Israel Bars Book From Schools Due To Its Discussion Of “Intimate Relations Between Jews and non-Jews”

RNS-BOOK-ISRAELWe recently discussed the concern over the criminalization of speech in Israel. Now there is an added concern after Israel’s Education Ministry disqualified Dorit Rabinyan’s award winning “Gader Haya” (literally “Hedgegrow,” but known in English as “Borderline”)from being used in high schools. The reason? The novel describes a love story between an Israeli woman and a Palestinian man. The Education Ministry decided that the novel threatened “the identity and the heritage of students in every sector,” and the belief that “intimate relations between Jews and non-Jews threatens the separate identity.”

It is a truly disappointing decision from a nation founded by people who survived book burning and censorship laws. The Education Ministry insisted that “young people of adolescent age don’t have the systemic view that includes considerations involving maintaining the national-ethnic identity of the people and the significance of miscegenation.” Wow. Miscegenation?

Recently published in Hebrew by Am Oved about a year and a half ago, the novel tells the story of Liat, an Israeli translator, and Hilmi, a Palestinian artist, who fall in love in New York. The couple eventually moves back to Tel Aviv and the West Bank city of Ramallah. It is now the romance that the Education Ministry dares not speak its name.

The decision reverses the view of a professional committee headed by Prof. Rafi Weichert from the University of Haifa and including academics, Education Ministry representatives and career teachers. The panel recommended the use of the book. The panel’s role is to advise the ministry on various educational issues, including approval of curriculum.

I have long admired Israeli educational standards and its remarkable educational system. It is therefore particularly disappointing to see such anti-intellectual and intolerant views emerge over the assignment of such books.
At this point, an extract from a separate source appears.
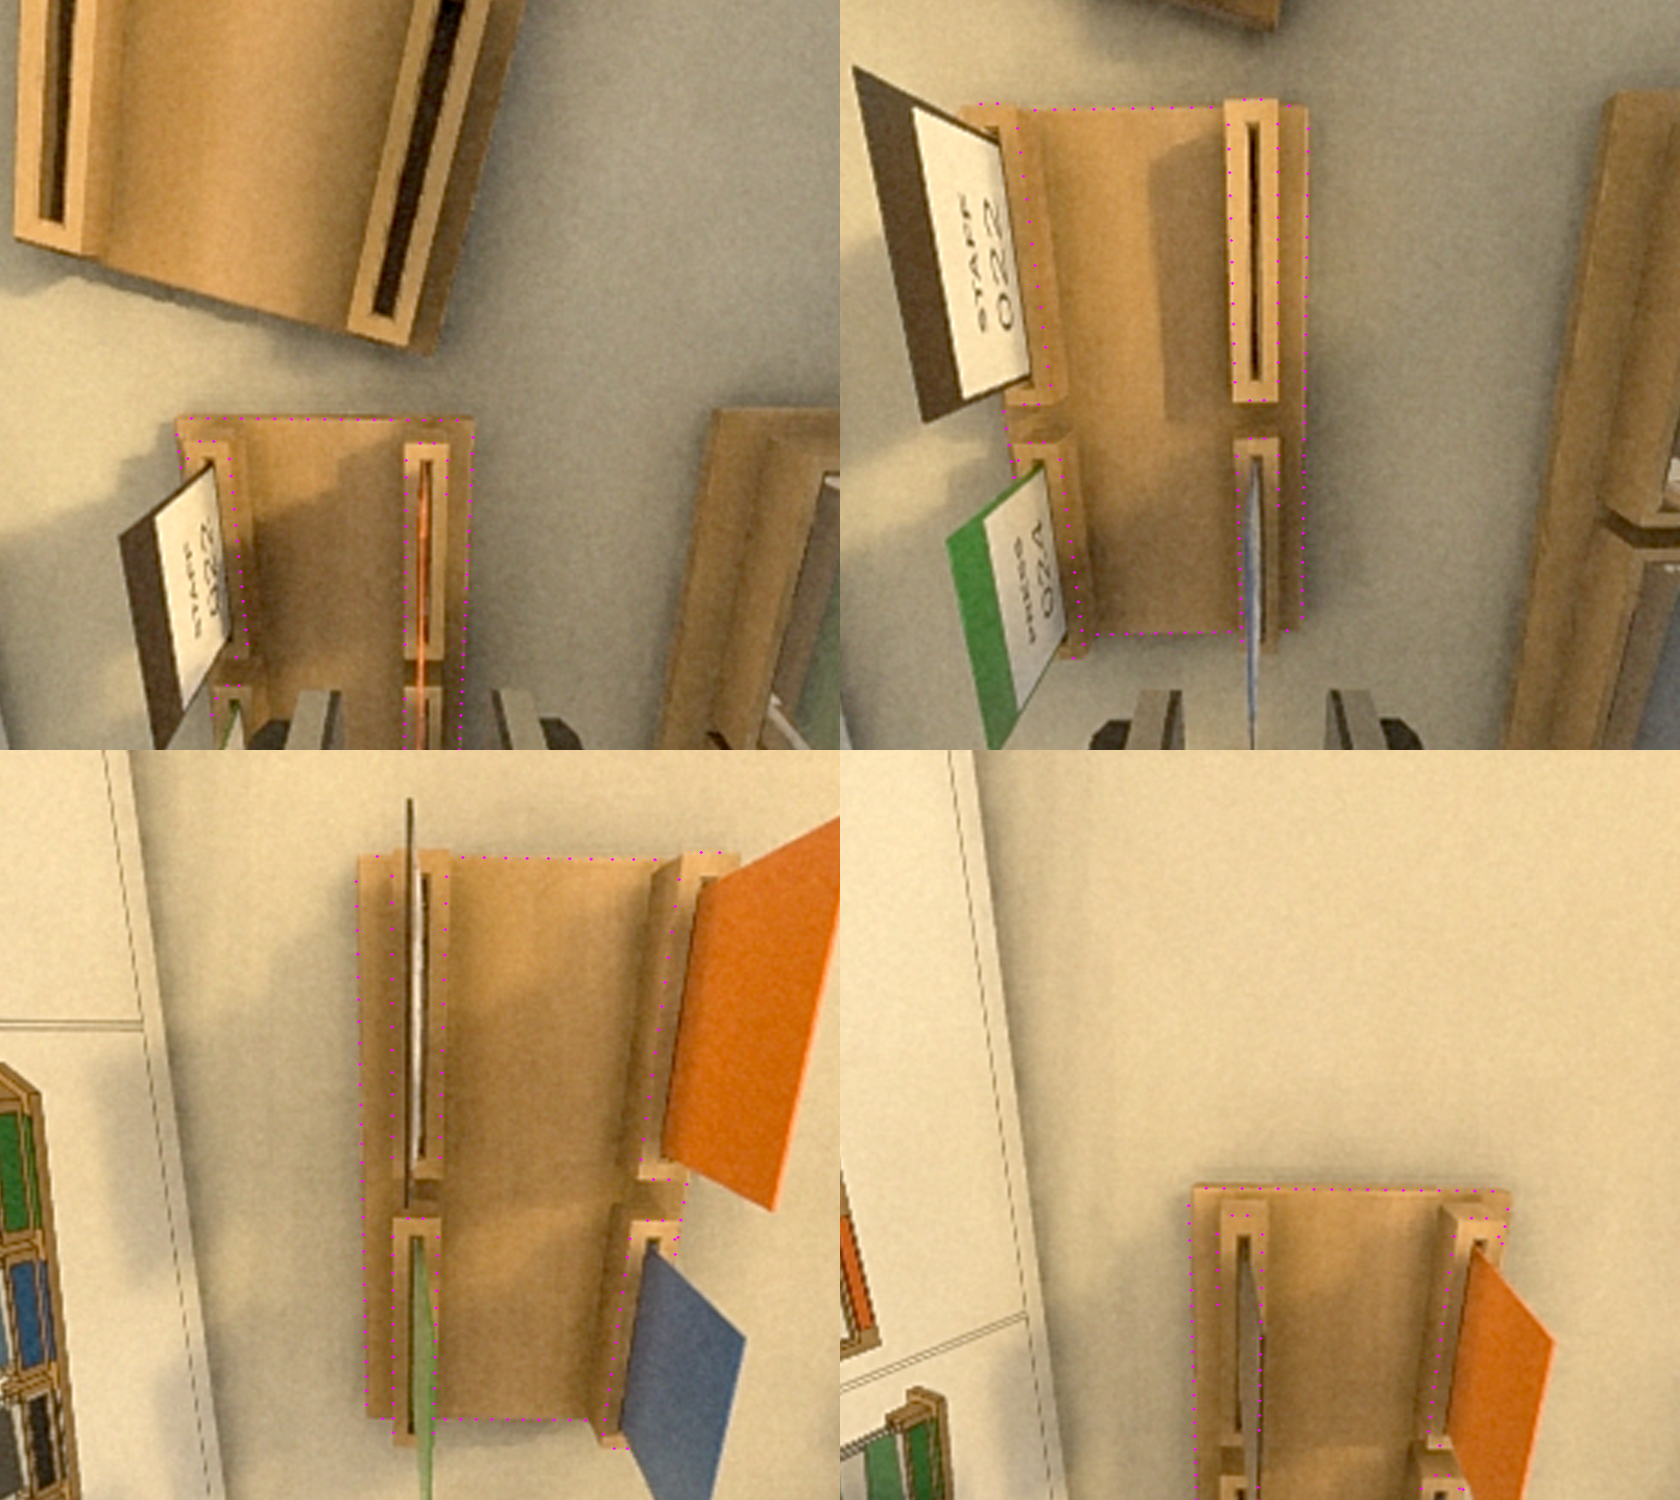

It is ignorance and intolerance that threatens Israel not concepts considered by some to be offensive like miscegenation.

Ironically, the effort to block the book has led to a surge in sales in Israel.

Source: New York Times

70 thoughts on “Israel Bars Book From Schools Due To Its Discussion Of “Intimate Relations Between Jews and non-Jews””

  1. Nick….the WallaWalla Sweet Onions are very mild……the low sulfer content of the soil in that area of SE Washington is said to be the reason for the mild taste/ flavor of the onions.
    The Georgia Vidalia Sweets are also very good, as are the Texas Sweets.
    The Maiu sp? Sweets are good, but really expensive.
    I worked in in the onion fields and the packing/ shipping facility for a few years in the 1960s…..took me about 10 years to want to eat any onions.
    Was overwhelmed by the strong smell of tens of thousands of onions daily, couldn’t stand them for a while.
    I got a new appreciation for them as a young adult…..always try to stock on the WW Sweets while they’re in season.
    15 years ago, there was a Rizzuti family reunion, with the descendents of Luigi Rizzuti invited.
    He was one of the first Italian immigrants in the Walla Walla area.
    There were about 200 people at the reunion……I found out that I was related to people I never knew were distant cousins.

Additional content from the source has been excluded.